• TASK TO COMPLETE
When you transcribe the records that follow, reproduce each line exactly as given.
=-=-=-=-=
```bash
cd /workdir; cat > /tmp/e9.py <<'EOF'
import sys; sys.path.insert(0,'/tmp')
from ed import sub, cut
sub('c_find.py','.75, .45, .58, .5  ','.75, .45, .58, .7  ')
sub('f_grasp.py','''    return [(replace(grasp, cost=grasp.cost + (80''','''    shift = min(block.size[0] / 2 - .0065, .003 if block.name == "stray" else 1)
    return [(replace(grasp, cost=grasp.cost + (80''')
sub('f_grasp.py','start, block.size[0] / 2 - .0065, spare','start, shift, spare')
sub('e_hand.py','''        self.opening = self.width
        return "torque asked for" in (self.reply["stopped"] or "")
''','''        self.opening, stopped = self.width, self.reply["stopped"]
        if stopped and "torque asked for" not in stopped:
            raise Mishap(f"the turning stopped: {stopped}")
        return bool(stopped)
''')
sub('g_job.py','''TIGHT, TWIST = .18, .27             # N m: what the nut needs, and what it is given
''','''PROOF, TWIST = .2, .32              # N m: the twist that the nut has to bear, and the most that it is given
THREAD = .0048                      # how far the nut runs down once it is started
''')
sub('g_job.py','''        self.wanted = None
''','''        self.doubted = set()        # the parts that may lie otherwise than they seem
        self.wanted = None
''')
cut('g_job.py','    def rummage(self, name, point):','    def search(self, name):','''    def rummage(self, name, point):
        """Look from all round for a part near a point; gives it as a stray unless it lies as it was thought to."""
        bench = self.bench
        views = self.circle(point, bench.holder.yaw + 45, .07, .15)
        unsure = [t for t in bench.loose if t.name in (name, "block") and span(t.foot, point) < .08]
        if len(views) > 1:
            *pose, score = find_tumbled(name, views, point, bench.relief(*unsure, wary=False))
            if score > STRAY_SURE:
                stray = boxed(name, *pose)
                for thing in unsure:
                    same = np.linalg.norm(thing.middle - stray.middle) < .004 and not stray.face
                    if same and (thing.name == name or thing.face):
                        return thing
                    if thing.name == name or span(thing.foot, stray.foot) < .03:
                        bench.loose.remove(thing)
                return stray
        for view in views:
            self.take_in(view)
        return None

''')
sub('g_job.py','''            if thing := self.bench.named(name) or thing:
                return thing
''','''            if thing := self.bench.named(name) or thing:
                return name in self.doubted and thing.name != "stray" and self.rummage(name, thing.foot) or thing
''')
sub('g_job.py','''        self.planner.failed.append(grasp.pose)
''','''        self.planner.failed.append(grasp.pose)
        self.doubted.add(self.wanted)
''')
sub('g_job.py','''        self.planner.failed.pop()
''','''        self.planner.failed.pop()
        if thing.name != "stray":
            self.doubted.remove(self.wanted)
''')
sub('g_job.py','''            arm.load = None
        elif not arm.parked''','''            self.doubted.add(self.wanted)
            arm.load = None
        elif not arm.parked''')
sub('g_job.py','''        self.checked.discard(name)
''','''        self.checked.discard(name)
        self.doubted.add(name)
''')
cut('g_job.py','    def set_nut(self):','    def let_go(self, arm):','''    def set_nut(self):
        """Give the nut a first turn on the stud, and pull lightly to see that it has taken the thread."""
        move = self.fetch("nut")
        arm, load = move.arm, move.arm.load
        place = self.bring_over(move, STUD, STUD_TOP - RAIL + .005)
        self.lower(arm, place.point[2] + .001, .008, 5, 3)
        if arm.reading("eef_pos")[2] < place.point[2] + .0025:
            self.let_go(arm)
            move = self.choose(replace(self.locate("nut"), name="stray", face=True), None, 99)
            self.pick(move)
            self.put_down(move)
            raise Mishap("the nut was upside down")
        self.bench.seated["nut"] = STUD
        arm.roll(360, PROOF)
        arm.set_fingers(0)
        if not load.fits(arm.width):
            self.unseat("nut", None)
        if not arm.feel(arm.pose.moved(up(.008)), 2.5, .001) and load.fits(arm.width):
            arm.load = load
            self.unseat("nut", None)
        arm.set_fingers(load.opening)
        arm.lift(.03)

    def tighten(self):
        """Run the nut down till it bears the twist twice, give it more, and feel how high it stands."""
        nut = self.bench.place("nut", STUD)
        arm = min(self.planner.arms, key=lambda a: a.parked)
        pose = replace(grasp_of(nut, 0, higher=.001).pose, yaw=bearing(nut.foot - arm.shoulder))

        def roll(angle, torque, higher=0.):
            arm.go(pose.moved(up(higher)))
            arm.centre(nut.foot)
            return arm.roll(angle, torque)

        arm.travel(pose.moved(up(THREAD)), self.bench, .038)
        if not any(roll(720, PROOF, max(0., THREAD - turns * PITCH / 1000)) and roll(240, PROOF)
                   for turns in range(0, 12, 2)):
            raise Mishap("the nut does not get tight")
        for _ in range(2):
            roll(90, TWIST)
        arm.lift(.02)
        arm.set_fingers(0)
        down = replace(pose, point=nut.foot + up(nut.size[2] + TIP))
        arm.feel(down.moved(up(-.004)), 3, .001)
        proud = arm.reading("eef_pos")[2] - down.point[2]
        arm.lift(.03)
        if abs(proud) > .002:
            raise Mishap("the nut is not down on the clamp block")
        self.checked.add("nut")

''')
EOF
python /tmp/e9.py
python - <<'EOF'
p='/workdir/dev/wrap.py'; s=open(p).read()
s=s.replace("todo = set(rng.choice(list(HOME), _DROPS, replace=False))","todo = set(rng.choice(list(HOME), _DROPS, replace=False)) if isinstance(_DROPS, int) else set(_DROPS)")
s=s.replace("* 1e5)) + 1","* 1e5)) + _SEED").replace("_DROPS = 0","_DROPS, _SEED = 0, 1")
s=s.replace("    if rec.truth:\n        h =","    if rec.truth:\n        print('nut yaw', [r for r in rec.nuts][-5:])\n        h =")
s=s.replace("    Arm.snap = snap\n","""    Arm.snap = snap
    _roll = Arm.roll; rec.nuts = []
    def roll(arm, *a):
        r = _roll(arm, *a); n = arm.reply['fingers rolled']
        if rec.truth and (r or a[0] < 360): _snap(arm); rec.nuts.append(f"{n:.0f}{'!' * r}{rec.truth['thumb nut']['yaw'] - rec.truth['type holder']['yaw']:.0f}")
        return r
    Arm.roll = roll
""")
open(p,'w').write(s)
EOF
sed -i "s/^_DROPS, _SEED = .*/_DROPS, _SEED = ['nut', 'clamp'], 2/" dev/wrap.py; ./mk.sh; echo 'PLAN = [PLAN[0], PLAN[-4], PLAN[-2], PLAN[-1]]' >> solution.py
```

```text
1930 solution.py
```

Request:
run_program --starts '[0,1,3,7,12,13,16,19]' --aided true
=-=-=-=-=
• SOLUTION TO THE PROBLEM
```bash
cd /workdir; cat > /tmp/e9.py <<'EOF'
import sys; sys.path.insert(0,'/tmp')
from ed import sub, cut
sub('c_find.py','.75, .45, .58, .5  ','.75, .45, .58, .7  ')
sub('f_grasp.py','''    return [(replace(grasp, cost=grasp.cost + (80''','''    shift = min(block.size[0] / 2 - .0065, .003 if block.name == "stray" else 1)
    return [(replace(grasp, cost=grasp.cost + (80''')
sub('f_grasp.py','start, block.size[0] / 2 - .0065, spare','start, shift, spare')
sub('e_hand.py','''        self.opening = self.width
        return "torque asked for" in (self.reply["stopped"] or "")
''','''        self.opening, stopped = self.width, self.reply["stopped"]
        if stopped and "torque asked for" not in stopped:
            raise Mishap(f"the turning stopped: {stopped}")
        return bool(stopped)
''')
sub('g_job.py','''TIGHT, TWIST = .18, .27             # N m: what the nut needs, and what it is given
''','''PROOF, TWIST = .2, .32              # N m: the twist that the nut has to bear, and the most that it is given
THREAD = .0048                      # how far the nut runs down once it is started
''')
sub('g_job.py','''        self.wanted = None
''','''        self.doubted = set()        # the parts that may lie otherwise than they seem
        self.wanted = None
''')
cut('g_job.py','    def rummage(self, name, point):','    def search(self, name):','''    def rummage(self, name, point):
        """Look from all round for a part near a point; gives it as a stray unless it lies as it was thought to."""
        bench = self.bench
        views = self.circle(point, bench.holder.yaw + 45, .07, .15)
        unsure = [t for t in bench.loose if t.name in (name, "block") and span(t.foot, point) < .08]
        if len(views) > 1:
            *pose, score = find_tumbled(name, views, point, bench.relief(*unsure, wary=False))
            if score > STRAY_SURE:
                stray = boxed(name, *pose)
                for thing in unsure:
                    same = np.linalg.norm(thing.middle - stray.middle) < .004 and not stray.face
                    if same and (thing.name == name or thing.face):
                        return thing
                    if thing.name == name or span(thing.foot, stray.foot) < .03:
                        bench.loose.remove(thing)
                return stray
        for view in views:
            self.take_in(view)
        return None

''')
sub('g_job.py','''            if thing := self.bench.named(name) or thing:
                return thing
''','''            if thing := self.bench.named(name) or thing:
                return name in self.doubted and thing.name != "stray" and self.rummage(name, thing.foot) or thing
''')
sub('g_job.py','''        self.planner.failed.append(grasp.pose)
''','''        self.planner.failed.append(grasp.pose)
        self.doubted.add(self.wanted)
''')
sub('g_job.py','''        self.planner.failed.pop()
''','''        self.planner.failed.pop()
        if thing.name != "stray":
            self.doubted.remove(self.wanted)
''')
sub('g_job.py','''            arm.load = None
        elif not arm.parked''','''            self.doubted.add(self.wanted)
            arm.load = None
        elif not arm.parked''')
sub('g_job.py','''        self.checked.discard(name)
''','''        self.checked.discard(name)
        self.doubted.add(name)
''')
cut('g_job.py','    def set_nut(self):','    def let_go(self, arm):','''    def set_nut(self):
        """Give the nut a first turn on the stud, and pull lightly to see that it has taken the thread."""
        move = self.fetch("nut")
        arm, load = move.arm, move.arm.load
        place = self.bring_over(move, STUD, STUD_TOP - RAIL + .005)
        self.lower(arm, place.point[2] + .001, .008, 5, 3)
        if arm.reading("eef_pos")[2] < place.point[2] + .0025:
            self.let_go(arm)
            move = self.choose(replace(self.locate("nut"), name="stray", face=True), None, 99)
            self.pick(move)
            self.put_down(move)
            raise Mishap("the nut was upside down")
        self.bench.seated["nut"] = STUD
        arm.roll(360, PROOF)
        arm.set_fingers(0)
        if not load.fits(arm.width):
            self.unseat("nut", None)
        if not arm.feel(arm.pose.moved(up(.008)), 2.5, .001) and load.fits(arm.width):
            arm.load = load
            self.unseat("nut", None)
        arm.set_fingers(load.opening)
        arm.lift(.03)

    def tighten(self):
        """Run the nut down till it bears the twist twice, give it more, and feel how high it stands."""
        nut = self.bench.place("nut", STUD)
        arm = min(self.planner.arms, key=lambda a: a.parked)
        pose = replace(grasp_of(nut, 0, higher=.001).pose, yaw=bearing(nut.foot - arm.shoulder))

        def roll(angle, torque, higher=0.):
            arm.go(pose.moved(up(higher)))
            arm.centre(nut.foot)
            return arm.roll(angle, torque)

        arm.travel(pose.moved(up(THREAD)), self.bench, .038)
        if not any(roll(720, PROOF, max(0., THREAD - turns * PITCH / 1000)) and roll(240, PROOF)
                   for turns in range(0, 12, 2)):
            raise Mishap("the nut does not get tight")
        for _ in range(2):
            roll(90, TWIST)
        arm.lift(.02)
        arm.set_fingers(0)
        down = replace(pose, point=nut.foot + up(nut.size[2] + TIP))
        arm.feel(down.moved(up(-.004)), 3, .001)
        proud = arm.reading("eef_pos")[2] - down.point[2]
        arm.lift(.03)
        if abs(proud) > .002:
            raise Mishap("the nut is not down on the clamp block")
        self.checked.add("nut")

''')
EOF
python /tmp/e9.py
python - <<'EOF'
p='/workdir/dev/wrap.py'; s=open(p).read()
s=s.replace("todo = set(rng.choice(list(HOME), _DROPS, replace=False))","todo = set(rng.choice(list(HOME), _DROPS, replace=False)) if isinstance(_DROPS, int) else set(_DROPS)")
s=s.replace("* 1e5)) + 1","* 1e5)) + _SEED").replace("_DROPS = 0","_DROPS, _SEED = 0, 1")
s=s.replace("    if rec.truth:\n        h =","    if rec.truth:\n        print('nut yaw', [r for r in rec.nuts][-5:])\n        h =")
s=s.replace("    Arm.snap = snap\n","""    Arm.snap = snap
    _roll = Arm.roll; rec.nuts = []
    def roll(arm, *a):
        r = _roll(arm, *a); n = arm.reply['fingers rolled']
        if rec.truth and (r or a[0] < 360): _snap(arm); rec.nuts.append(f"{n:.0f}{'!' * r}{rec.truth['thumb nut']['yaw'] - rec.truth['type holder']['yaw']:.0f}")
        return r
    Arm.roll = roll
""")
open(p,'w').write(s)
EOF
sed -i "s/^_DROPS, _SEED = .*/_DROPS, _SEED = ['nut', 'clamp'], 2/" dev/wrap.py; ./mk.sh; echo 'PLAN = [PLAN[0], PLAN[-4], PLAN[-2], PLAN[-1]]' >> solution.py
```

```text
1930 solution.py
```

Request:
run_program --starts '[0,1,3,7,12,13,16,19]' --aided true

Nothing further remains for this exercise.